There are estimated to be approximately 2.4 million incarcerated people in the United States, and of those 2.4 million there are approximately 750,000 incarcerated workers. We see the connections when we see who the prisoners are – and often it is the oppressed: people of color, people with disabilities – behind the wall.

Disabled and locked up

mYia: This is a system that spends nearly $ 80 billion a year to support mass incarceration and all of its contrivances. What happens when we are disabled and stand behind the wall is a great deal of neglect; there is a misdiagnosis; there is a penalty if you need treatment.

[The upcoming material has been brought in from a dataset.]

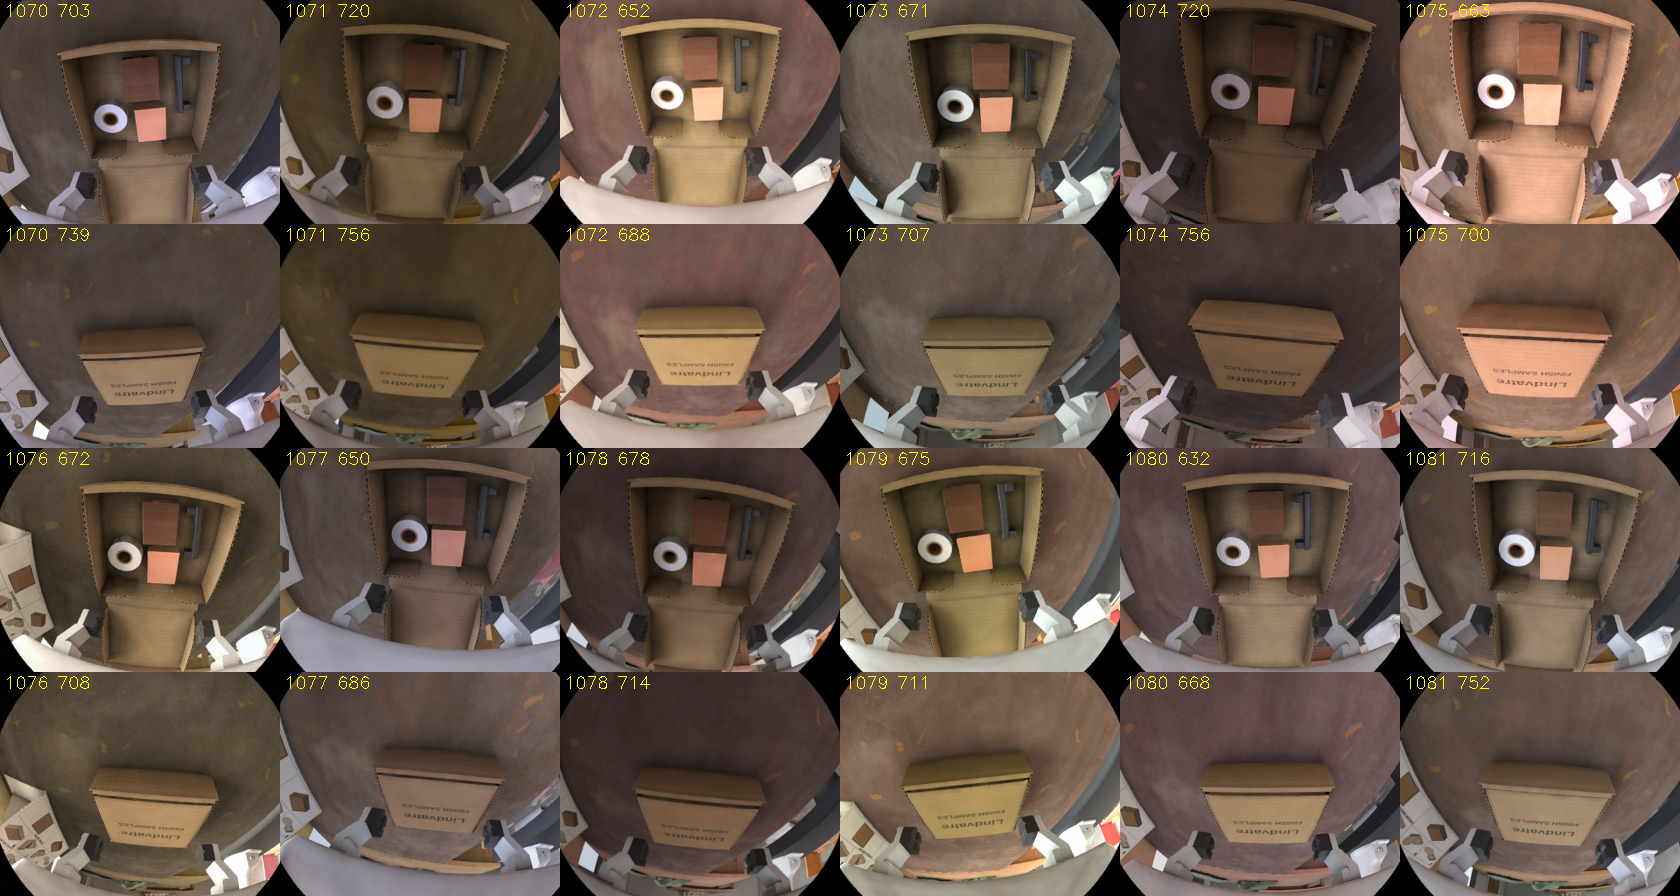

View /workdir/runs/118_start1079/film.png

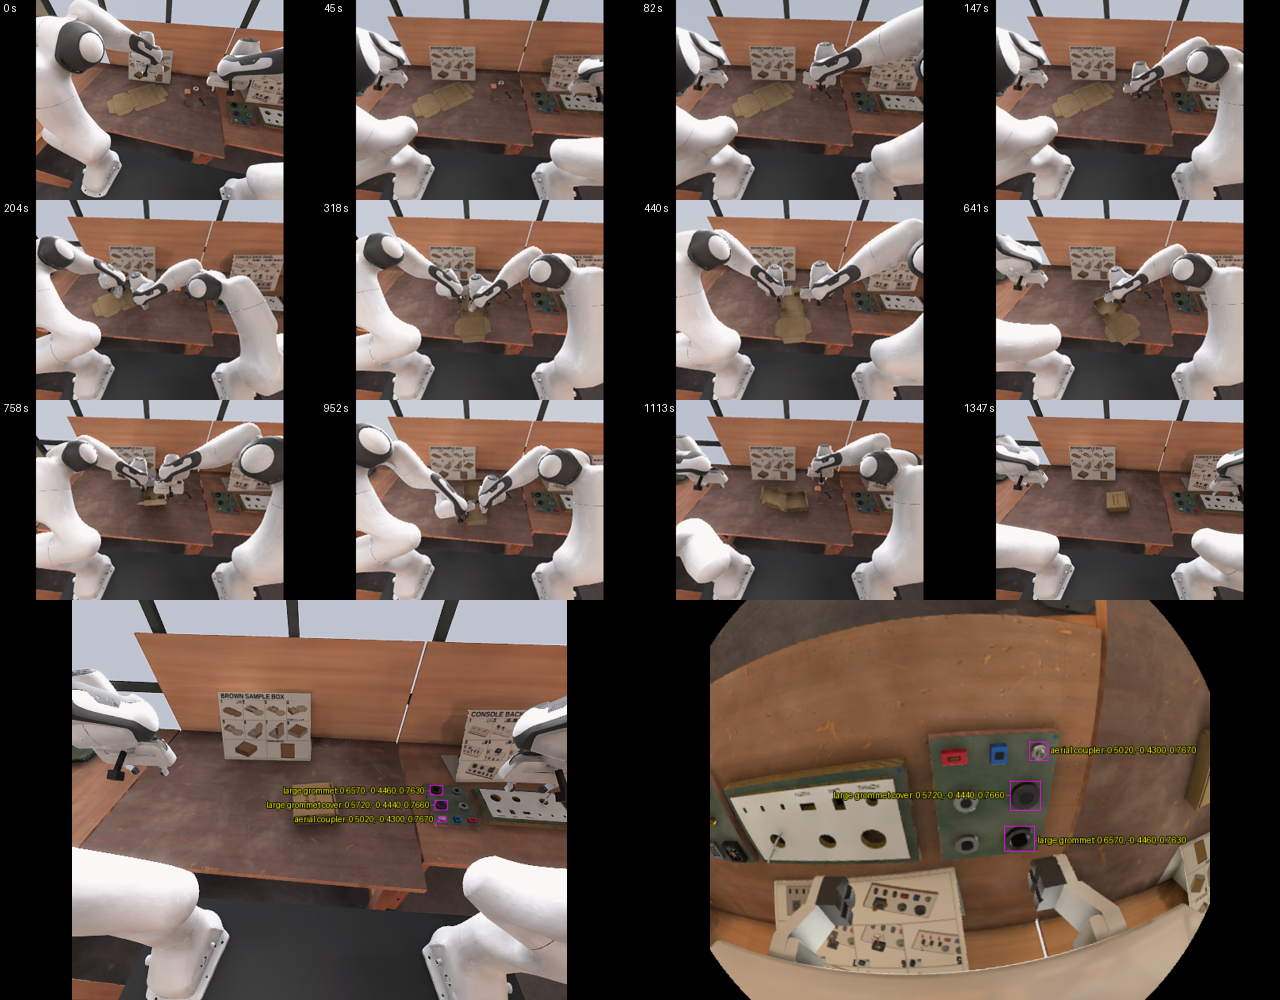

What is going on behind the wall and what is going on out here? US capitalism doesn’t care about the incarcerated and the disabled. According to statistics from the Justice Department, people with cognitive, intellectual and developmental disabilities are widespread behind the wall.

And as soon as you are arrested, you know what the system is doing – it is literally robbing people of their rights.

Through the ADA and a struggle that continues to this day, we got a glimpse of progress and access. But there is nothing good to say about the way the United States imperial system treats disabled or incarcerated people. We see how that applies right now with what we endured in the COVID-19 pandemic that exposed everything health inequalities.

We have to keep the struggle alive so as not to forget that we are a class and that is the working class and the class of our family members who are behind the wall who are literally getting no level of care.